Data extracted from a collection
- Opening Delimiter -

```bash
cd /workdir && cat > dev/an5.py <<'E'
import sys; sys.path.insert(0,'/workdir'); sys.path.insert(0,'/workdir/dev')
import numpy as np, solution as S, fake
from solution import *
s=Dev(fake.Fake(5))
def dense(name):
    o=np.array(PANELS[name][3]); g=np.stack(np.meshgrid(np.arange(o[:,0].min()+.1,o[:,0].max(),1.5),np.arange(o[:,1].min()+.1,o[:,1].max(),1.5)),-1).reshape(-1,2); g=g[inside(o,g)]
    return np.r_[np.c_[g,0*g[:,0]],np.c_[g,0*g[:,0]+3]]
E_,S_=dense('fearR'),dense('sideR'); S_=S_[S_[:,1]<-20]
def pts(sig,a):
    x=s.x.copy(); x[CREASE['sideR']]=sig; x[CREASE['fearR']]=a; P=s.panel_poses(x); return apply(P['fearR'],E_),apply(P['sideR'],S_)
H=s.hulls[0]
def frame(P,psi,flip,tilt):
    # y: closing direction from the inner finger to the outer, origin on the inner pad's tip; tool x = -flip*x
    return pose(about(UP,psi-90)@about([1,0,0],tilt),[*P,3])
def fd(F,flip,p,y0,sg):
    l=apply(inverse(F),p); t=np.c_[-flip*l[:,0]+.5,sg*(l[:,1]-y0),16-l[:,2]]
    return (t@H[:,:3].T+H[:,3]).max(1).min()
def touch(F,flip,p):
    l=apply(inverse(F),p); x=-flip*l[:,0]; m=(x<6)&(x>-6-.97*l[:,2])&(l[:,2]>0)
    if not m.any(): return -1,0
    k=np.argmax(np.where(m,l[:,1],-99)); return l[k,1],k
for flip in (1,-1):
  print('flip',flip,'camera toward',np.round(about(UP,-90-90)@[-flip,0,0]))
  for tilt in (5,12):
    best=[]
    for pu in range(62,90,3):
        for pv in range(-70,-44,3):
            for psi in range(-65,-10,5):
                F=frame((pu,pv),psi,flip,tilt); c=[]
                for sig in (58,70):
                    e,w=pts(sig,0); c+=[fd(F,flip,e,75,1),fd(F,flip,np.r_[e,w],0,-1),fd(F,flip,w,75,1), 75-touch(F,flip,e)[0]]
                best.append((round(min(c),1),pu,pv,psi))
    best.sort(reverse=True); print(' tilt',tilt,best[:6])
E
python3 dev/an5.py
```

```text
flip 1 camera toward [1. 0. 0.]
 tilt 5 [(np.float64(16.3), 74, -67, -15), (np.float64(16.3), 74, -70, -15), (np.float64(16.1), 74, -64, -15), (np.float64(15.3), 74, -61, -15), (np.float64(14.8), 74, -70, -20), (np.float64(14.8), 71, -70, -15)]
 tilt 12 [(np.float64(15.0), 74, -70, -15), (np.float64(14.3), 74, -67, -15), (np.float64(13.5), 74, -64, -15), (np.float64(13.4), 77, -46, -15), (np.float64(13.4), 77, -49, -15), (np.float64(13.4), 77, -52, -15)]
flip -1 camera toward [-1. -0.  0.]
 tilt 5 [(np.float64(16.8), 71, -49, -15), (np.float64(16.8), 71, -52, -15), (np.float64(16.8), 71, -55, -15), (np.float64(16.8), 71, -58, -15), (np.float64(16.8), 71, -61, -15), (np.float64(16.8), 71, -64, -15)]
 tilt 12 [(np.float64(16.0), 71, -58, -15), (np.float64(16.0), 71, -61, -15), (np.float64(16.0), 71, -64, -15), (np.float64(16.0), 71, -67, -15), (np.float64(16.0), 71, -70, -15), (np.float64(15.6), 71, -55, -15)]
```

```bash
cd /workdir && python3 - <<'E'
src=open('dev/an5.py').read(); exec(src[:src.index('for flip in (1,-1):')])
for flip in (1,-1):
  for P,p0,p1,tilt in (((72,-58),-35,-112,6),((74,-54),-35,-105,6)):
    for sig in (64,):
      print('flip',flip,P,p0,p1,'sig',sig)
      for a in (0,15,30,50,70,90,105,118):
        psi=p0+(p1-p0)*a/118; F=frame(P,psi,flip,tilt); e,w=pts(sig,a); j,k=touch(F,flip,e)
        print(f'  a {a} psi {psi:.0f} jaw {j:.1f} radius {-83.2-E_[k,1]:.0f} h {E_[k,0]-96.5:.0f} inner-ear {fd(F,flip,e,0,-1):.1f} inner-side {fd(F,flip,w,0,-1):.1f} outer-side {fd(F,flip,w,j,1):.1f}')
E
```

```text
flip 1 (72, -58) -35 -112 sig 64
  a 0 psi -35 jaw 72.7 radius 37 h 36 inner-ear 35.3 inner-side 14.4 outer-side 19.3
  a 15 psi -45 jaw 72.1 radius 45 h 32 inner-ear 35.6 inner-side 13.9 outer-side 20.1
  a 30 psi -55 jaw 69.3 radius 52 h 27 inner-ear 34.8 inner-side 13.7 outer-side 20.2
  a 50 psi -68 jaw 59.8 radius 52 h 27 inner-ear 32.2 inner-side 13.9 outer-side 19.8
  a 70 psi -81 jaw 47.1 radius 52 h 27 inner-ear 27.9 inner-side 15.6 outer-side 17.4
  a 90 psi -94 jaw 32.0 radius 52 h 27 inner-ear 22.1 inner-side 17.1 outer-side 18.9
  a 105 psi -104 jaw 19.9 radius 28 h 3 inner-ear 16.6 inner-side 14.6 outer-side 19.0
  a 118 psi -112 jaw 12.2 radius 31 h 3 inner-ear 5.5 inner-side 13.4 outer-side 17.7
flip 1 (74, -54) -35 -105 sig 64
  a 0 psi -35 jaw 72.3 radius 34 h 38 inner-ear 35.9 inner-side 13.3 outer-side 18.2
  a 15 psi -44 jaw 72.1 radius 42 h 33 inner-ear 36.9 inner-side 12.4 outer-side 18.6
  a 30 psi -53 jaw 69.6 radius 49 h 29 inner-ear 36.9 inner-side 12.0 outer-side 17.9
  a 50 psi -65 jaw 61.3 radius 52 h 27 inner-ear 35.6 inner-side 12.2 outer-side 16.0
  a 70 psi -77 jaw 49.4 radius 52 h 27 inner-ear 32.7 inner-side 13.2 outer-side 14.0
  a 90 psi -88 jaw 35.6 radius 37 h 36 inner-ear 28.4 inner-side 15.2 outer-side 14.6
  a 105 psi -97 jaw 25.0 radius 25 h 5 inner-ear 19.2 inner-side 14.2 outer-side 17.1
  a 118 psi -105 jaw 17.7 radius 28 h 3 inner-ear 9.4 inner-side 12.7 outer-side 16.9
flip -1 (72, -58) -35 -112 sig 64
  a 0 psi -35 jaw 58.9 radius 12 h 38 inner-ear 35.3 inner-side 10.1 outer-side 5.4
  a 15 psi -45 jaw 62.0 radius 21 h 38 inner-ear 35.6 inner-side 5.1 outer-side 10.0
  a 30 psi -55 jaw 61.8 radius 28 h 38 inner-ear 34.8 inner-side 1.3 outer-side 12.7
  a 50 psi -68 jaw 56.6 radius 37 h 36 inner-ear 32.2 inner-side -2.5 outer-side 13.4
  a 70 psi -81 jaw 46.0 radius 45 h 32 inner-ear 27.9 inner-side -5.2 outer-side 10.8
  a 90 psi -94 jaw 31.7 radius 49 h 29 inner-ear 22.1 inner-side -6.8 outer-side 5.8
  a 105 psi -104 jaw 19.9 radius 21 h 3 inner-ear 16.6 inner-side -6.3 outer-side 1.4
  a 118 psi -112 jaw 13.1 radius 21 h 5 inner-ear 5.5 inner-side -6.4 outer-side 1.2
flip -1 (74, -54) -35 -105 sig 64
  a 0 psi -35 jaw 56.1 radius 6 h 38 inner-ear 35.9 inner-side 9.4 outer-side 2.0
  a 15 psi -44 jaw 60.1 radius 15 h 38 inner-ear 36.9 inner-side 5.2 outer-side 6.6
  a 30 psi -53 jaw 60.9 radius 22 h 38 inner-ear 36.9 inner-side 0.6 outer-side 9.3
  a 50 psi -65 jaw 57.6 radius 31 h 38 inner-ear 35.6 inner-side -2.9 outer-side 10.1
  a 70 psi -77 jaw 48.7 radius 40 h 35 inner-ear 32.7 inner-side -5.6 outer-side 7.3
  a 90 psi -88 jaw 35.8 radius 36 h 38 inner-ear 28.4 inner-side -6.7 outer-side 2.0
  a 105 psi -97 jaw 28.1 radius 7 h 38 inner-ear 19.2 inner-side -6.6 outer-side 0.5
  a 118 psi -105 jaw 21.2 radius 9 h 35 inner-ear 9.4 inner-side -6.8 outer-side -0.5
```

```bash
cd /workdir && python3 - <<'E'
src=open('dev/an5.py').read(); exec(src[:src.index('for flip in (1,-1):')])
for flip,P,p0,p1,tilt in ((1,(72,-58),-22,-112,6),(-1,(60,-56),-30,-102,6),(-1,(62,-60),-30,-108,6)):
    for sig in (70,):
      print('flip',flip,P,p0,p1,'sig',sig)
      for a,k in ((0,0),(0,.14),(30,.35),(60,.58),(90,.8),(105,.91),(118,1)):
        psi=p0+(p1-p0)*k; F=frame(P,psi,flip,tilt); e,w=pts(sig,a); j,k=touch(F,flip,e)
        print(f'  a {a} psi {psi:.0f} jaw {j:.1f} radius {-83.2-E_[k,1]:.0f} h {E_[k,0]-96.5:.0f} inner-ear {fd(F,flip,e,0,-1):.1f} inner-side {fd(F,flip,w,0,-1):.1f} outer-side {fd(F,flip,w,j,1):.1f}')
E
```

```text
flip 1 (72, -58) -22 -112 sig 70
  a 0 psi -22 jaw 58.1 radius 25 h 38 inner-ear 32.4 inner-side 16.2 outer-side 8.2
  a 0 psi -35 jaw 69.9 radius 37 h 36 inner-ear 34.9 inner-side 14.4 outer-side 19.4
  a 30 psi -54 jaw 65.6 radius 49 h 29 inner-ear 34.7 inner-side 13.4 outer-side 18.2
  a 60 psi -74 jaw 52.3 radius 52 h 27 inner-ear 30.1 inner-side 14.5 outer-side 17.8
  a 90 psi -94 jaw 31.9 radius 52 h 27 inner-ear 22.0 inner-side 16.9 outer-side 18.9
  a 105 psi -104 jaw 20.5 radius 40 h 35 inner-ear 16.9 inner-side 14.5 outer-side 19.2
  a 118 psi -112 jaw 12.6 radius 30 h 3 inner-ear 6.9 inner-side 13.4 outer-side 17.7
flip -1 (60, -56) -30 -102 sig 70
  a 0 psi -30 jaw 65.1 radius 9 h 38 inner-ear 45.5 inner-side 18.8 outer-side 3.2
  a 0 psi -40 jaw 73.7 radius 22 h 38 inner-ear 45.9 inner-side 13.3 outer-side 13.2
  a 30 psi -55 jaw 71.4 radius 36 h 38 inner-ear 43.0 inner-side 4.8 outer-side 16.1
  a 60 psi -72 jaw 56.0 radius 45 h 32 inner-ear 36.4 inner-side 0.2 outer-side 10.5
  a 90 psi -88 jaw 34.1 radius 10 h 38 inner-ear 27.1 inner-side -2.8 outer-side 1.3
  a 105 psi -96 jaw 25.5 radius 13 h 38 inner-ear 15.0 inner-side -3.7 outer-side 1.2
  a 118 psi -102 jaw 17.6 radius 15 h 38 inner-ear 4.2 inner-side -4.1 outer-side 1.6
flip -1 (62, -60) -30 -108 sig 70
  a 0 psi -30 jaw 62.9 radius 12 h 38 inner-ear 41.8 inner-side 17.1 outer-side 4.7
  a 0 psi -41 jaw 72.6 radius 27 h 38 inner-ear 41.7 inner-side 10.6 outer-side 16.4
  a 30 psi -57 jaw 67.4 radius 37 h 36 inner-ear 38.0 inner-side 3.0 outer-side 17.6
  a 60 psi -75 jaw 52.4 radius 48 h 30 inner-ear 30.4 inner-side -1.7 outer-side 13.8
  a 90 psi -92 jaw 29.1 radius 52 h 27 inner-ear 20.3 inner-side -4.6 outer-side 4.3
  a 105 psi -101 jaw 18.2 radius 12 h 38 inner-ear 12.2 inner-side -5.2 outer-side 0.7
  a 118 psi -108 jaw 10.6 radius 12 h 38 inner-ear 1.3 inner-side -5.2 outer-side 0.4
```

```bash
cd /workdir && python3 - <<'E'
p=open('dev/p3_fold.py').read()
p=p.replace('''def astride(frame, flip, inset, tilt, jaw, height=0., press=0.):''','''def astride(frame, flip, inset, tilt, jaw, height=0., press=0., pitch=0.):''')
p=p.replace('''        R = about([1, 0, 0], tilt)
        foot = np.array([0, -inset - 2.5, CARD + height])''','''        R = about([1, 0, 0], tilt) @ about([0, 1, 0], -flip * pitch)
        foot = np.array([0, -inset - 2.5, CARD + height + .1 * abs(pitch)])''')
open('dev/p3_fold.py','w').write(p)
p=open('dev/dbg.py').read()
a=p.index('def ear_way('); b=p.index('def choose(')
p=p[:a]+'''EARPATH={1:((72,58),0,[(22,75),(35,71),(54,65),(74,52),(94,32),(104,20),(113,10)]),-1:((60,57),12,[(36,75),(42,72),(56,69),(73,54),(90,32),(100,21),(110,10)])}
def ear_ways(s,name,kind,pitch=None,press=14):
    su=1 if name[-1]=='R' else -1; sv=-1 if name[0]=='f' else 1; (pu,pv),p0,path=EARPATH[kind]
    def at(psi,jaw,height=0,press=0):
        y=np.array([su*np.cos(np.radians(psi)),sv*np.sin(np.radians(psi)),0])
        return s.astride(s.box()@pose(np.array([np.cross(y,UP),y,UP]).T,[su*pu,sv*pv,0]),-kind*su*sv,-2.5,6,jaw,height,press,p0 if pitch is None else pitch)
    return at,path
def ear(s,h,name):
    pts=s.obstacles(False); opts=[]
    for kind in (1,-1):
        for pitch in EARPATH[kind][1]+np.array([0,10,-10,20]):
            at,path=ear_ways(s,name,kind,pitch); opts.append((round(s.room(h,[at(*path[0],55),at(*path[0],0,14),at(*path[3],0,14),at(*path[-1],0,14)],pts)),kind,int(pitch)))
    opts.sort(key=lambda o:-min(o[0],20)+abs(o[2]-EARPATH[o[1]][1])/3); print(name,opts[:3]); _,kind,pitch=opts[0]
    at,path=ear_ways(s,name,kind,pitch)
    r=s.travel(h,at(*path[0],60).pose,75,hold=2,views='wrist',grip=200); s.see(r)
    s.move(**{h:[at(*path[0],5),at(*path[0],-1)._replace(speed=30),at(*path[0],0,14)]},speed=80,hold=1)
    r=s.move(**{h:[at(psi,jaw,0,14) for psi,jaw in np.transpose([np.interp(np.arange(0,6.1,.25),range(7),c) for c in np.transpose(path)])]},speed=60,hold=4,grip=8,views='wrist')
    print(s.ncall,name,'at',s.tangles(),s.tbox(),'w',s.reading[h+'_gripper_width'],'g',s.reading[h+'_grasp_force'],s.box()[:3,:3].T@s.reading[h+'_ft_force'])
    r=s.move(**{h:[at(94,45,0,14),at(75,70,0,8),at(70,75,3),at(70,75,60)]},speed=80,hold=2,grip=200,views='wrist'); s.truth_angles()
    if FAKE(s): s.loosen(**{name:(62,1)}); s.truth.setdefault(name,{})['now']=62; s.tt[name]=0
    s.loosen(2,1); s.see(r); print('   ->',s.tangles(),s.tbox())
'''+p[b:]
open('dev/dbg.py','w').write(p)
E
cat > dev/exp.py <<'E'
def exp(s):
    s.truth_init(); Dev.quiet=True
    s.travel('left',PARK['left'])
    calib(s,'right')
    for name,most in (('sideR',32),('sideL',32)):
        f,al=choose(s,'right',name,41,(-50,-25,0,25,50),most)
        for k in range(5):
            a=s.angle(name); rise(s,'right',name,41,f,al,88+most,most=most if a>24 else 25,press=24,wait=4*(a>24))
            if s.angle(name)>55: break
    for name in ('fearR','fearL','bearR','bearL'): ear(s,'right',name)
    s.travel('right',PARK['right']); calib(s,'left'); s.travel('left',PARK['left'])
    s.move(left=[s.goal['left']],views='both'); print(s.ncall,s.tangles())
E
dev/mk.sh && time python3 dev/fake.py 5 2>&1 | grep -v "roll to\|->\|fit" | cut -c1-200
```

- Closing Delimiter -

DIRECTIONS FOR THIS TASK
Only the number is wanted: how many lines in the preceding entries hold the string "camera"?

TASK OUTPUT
3